Monday, Jan. 25, 1943
Solomons: First Seven Weeks
GUADALCANAL DIARY--Richard Tregaskis--Random House ($2.50).
This may not be the best war book of 1943--but it is thorough reporting on one of the most dramatic battles of 1942. Six-foot seven-inch, bespectacled Richard Tregaskis, 26, is an International News Service correspondent who landed with the first Marine contingents to hit the Solomons. For seven weeks, until he was relieved, he lived with the Marines, became as tough and wiry as any. Jap snipers shot at him. Jap pilots strafed and bombed him. On his way out of the islands by bomber he started to write about it all. In Honolulu he finished his book.
Thirteen dollars' worth of airmail stamps took the manuscript to New York. Within seven days it had been accepted for publication and picked as the Book-of-the-Month Club's February selection (with Norman Angell's Let the People Know). Shortly thereafter it had been sold to 20th-Century-Fox.
The book's secret is the simple secret of all good reporting--fidelity and detail. It gives a good picture of what life on Guadalcanal is like. Tregaskis' description of the Battle of the Tenaru River, which he watched while Jap tracers wove a bright red network of visible death around his head, gets its power from the countless sights he remembers and sets down rather than from any comment he makes about them. Excerpts:
"The stench of bodies strewn along Hell Point and across the Tenaru spit was strong. Many of them lay at the water's edge, and already were puffed and glossy, like shiny sausages. Some of the bodies had been partially buried by wave-washed sand; you might see a grotesque, bloated head or twisted torso sprouting from the beach.
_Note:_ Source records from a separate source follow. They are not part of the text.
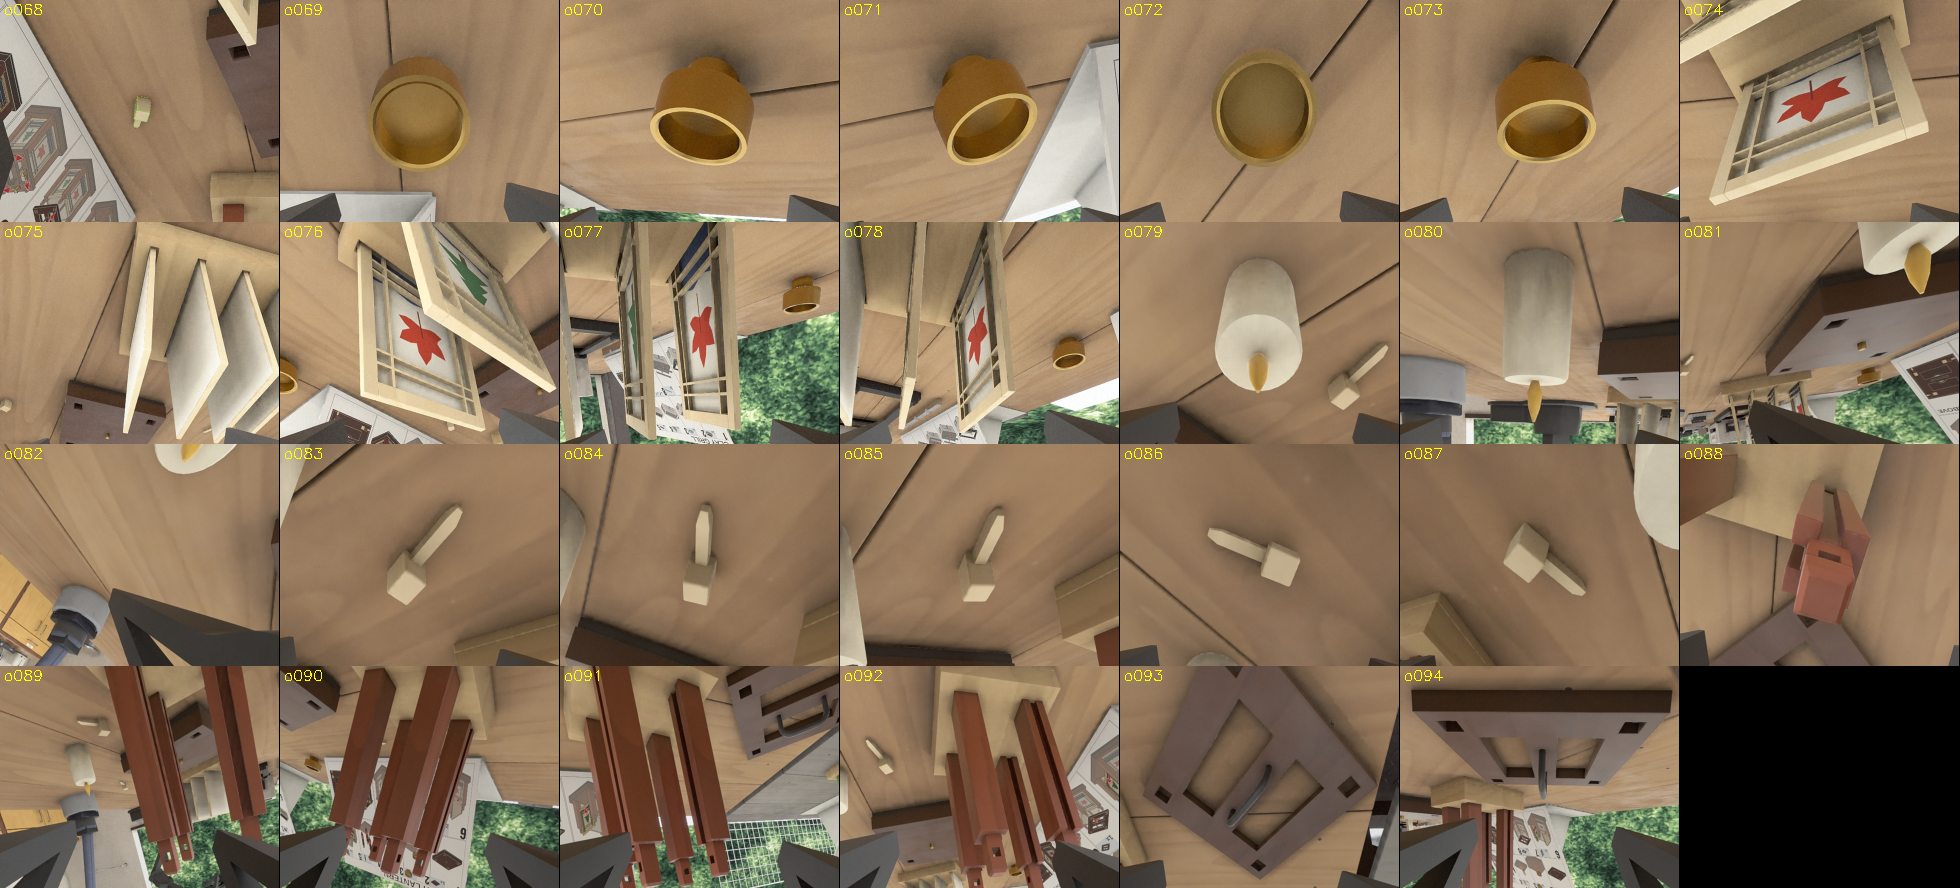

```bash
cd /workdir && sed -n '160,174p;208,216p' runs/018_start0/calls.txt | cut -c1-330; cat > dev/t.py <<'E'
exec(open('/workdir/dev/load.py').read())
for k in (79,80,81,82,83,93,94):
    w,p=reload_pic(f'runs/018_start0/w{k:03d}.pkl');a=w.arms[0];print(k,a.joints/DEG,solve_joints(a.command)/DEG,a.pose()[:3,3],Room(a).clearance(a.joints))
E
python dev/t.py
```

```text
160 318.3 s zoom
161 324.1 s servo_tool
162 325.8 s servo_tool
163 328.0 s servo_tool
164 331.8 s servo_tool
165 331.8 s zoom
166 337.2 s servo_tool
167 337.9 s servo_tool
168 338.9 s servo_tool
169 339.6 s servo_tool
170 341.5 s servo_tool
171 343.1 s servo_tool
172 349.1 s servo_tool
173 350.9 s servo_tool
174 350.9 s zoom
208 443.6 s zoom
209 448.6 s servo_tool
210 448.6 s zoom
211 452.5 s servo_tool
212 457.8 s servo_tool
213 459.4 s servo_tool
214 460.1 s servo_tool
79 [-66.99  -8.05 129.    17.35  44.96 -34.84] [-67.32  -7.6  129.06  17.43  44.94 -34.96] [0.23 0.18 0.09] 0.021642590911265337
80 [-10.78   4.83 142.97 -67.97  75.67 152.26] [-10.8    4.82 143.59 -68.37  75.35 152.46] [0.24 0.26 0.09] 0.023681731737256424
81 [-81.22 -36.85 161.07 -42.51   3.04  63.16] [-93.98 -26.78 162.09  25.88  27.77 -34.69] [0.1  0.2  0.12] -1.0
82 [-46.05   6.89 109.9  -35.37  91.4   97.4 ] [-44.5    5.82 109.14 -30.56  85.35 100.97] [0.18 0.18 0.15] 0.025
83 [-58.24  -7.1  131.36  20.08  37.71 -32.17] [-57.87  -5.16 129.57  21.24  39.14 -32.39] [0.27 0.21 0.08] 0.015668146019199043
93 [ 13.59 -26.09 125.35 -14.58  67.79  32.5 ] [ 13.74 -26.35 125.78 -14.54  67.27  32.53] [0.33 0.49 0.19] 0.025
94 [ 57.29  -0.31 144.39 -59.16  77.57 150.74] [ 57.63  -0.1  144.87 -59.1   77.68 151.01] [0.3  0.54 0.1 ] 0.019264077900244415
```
"Everywhere one turned there were piles of bodies; here one with a backbone visible from the front, and the rest of the flesh and bone peeled up over the man's head, like the leaf of an artichoke; there a charred head, hairless but still equipped with blackened eyeballs; pink, blue, yellow entrails drooping; a man with a red bullet hole through his eye; a dead Jap private, wearing dark, tortoise-shell glasses, his buck teeth bared in a humorless grin, lying on his back with his chest a mess of ground meat. There is no horror to these things. The first one you see is the only shock. The rest are simple repetition."
Tregaskis' Marines have only to open their mouths to establish their reality. Example:
"I saw a circle of Marines clustered about one of the lads who had a reputation for being a demon with the gals. These, he said, were letters from his Number One girl. 'That's the only dame he could never make,' said one of his admirers good-naturedly. 'He wants to MARRY her!' The Sheik only chuckled. 'F-- you, Mac,' he said, indulging in the Marines' favorite word. 'The trouble with you is you never met a virgin.' "
Even after the Marines had landed "the sentries were jittery on this their first night on the island. I awoke from time to time to hear the call of 'Halt!' followed almost immediately by volleys of gunfire." But with the first real fight the cool battle fortitude began to develop. "Down the beach one of the Japs had jumped up and was running for the jungle. 'There he goes!' was the shout. 'Riddle the son of a bitch!' And riddled he was."
Tregaskis points no morals. To the end he remains just an observant reporter assigned to the tragedy of actual war.